Sumida en mi rutina, estaba un día limpiando mi férula de descarga nocturna con un cepillo específico para ello cuando se me vinieron a la cabeza de nuevo estos limpiadores, pensando que quizás sería una buena inversión para eliminar la suciedad mucho mejor de lo que yo lo estaba haciendo. Dicho y hecho, me faltó tiempo para darle al botón de comprar y esperarlo en casa como agua de mayo.
A simple vista no tiene demasiado misterio: un recipiente en el que introducir agua, colocar el objeto que queremos limpiar y pulsar un botón. Sin embargo, lo interesante ocurre dentro. Este aparato genera ondas ultrasónicas que producen millones de diminutas burbujas en el líquido; al colapsar, estas generan un efecto de limpieza capaz de desprender la suciedad de superficies y rincones difíciles de alcanzar manualmente. En palabras técnicas, esto se conoce como cavitación.

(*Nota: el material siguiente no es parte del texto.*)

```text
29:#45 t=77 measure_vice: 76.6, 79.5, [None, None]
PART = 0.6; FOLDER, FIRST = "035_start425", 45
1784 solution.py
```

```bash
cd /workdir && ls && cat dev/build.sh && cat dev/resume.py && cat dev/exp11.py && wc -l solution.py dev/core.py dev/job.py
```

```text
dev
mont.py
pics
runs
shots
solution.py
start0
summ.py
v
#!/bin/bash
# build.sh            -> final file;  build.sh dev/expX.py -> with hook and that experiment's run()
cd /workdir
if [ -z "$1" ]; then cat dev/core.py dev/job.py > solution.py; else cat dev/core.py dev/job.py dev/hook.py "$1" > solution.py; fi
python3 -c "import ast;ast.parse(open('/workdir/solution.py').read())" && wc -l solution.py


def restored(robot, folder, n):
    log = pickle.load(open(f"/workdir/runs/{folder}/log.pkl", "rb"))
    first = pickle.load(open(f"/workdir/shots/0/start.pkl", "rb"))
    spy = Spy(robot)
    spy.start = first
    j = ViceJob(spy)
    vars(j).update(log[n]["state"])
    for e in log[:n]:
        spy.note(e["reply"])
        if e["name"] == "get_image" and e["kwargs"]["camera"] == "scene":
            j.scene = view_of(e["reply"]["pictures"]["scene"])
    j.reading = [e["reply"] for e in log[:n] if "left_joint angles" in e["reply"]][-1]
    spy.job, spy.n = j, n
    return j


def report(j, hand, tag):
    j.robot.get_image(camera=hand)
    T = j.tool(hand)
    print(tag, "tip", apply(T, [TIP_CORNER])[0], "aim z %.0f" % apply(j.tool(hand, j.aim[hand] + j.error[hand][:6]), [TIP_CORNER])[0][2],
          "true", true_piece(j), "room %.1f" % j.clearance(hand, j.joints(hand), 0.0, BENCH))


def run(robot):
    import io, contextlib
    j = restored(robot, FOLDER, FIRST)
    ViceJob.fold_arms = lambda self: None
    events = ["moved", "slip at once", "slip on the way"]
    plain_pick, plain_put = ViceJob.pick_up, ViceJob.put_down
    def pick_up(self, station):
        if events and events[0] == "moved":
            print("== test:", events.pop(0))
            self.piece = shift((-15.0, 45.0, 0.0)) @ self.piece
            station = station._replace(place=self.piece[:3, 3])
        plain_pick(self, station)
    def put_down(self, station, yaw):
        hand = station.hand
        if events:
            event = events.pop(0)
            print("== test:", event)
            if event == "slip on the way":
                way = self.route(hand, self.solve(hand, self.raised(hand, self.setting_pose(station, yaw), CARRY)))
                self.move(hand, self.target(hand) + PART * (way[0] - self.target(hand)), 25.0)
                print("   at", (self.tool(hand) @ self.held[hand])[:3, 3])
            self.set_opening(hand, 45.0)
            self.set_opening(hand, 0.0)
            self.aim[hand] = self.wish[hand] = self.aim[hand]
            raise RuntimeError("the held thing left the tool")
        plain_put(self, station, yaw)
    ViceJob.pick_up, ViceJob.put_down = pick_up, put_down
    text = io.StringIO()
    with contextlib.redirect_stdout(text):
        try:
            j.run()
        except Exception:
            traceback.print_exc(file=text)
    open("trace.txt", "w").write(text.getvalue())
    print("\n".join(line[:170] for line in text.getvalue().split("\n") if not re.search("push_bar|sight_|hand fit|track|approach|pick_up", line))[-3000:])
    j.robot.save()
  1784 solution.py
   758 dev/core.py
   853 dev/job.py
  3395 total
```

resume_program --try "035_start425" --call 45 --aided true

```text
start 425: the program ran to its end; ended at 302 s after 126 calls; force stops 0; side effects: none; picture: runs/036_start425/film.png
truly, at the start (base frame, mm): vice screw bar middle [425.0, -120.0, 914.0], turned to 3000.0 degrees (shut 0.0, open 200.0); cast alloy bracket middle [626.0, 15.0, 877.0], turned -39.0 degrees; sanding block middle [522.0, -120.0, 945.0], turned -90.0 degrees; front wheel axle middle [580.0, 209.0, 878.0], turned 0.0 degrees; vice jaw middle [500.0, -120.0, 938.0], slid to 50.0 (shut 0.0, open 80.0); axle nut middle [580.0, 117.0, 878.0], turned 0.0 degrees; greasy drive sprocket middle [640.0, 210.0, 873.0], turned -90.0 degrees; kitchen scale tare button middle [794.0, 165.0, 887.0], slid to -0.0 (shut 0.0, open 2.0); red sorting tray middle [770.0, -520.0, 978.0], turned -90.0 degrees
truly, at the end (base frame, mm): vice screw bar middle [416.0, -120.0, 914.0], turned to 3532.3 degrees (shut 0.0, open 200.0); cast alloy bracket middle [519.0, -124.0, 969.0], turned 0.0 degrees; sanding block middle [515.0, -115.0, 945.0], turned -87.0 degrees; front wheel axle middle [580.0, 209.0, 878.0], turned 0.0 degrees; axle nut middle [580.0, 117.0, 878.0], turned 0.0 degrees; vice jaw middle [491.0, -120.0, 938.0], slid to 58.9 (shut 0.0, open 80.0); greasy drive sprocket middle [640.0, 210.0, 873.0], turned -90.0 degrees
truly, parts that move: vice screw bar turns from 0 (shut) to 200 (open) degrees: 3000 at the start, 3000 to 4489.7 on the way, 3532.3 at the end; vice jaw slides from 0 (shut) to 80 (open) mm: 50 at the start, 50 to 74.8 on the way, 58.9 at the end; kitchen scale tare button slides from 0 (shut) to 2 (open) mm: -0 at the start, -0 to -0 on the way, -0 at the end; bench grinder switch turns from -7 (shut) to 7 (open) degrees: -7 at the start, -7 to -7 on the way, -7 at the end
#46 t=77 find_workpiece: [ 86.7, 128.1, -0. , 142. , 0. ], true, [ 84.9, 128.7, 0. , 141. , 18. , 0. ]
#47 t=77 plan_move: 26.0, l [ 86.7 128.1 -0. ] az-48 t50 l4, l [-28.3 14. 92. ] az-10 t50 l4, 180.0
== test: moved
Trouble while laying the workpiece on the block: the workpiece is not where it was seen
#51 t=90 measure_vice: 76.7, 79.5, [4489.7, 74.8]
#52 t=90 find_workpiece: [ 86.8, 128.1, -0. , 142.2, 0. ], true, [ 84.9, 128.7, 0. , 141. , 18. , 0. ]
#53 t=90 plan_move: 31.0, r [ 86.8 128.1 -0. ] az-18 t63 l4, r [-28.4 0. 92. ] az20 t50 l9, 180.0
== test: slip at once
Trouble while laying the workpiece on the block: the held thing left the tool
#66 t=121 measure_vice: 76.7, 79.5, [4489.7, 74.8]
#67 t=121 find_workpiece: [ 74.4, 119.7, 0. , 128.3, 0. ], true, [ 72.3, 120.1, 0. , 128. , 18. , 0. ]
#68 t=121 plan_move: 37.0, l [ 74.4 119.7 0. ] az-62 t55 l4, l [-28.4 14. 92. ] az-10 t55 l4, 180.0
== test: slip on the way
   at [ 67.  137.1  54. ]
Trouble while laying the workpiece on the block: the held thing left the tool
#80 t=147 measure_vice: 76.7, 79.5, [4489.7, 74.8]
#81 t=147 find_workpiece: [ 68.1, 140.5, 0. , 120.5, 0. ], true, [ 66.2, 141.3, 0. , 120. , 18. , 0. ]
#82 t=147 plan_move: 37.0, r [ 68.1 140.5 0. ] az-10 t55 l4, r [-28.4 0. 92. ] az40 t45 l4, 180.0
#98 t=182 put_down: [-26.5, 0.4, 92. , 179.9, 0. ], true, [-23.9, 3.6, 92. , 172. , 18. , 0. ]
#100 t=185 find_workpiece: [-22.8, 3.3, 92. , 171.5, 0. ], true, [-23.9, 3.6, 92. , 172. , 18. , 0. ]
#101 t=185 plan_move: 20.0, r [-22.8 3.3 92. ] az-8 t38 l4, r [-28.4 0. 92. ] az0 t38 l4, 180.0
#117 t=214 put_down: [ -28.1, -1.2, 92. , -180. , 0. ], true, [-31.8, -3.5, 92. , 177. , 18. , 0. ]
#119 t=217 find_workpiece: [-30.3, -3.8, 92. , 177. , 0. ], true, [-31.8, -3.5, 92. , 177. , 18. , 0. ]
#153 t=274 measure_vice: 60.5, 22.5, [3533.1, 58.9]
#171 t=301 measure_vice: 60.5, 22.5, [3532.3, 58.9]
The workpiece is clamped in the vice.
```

La teoría suena bastante bien, pero la práctica es lo que vamos a poner a prueba para ver si realmente merece la pena la inversión o si se queda en un trasto más rodando por casa.
A primera vista
Nada más recibir el paquete en mi casa, sentí la necesidad de ponerlo en marcha. Llevaba días deseando hacerlo y no podía esperar más: había llegado la hora de limpiar. No sin antes leerme bien las instrucciones para comprobar qué se podía meter en la máquina y con qué programa cada uno de ellos. Es aquí donde empiezan las primeras limitaciones que debemos tener en cuenta y es que no se puede meter todo lo que nos apetezca, obviamente. Bueno, por poder sí pero quizás no obtengamos el resultado esperado.
Aunque los limpiadores ultrasónicos resultan especialmente eficaces con materiales duros como metales o cristal y con objetos que tienen pequeños recovecos difíciles de limpiar manualmente, hay que tener cuidado con materiales porosos, piedras delicadas, superficies con determinados revestimientos o piezas que estén unidas mediante adhesivos.
¿Qué se puede introducir en un limpiador ultrasónico?
- Joyas: collares, anillos, pendientes, pulseras, brazaletes.
- Artículos de metal: relojes, monedas, medallas, insignias, válvulas, componentes de equipos.
- Materiales de escritura: punta, brocha de bolígrafo, boquilla de impresora, sello de firma.
- Productos de salud: cepillos de dientes, dentaduras postizas, fundas de dientes, etc.
En cuanto a objetos que no se pueden limpiar en estos casos son aquellos de madera, perlas verdaderas, cuero o maquinaria de reloj, entre otros.
Limpiador de ultrasonidos con capacidad para 600ml.L.P.Un proceso tan rápido como sencillo
Así es, tan rápido como sencillo de usar. En mi caso, elegí el limpiador de ultrasonidos de KECOOLKE con capacidad para 600ml. Un tamaño más que suficiente para lo que yo lo iba a usar. En este caso, es de acero inoxidable con un recubrimiento impermeable, duradero y fácil de limpiar que incluye, además, cuatro bases antideslizantes para reducir el ruido eficazmente.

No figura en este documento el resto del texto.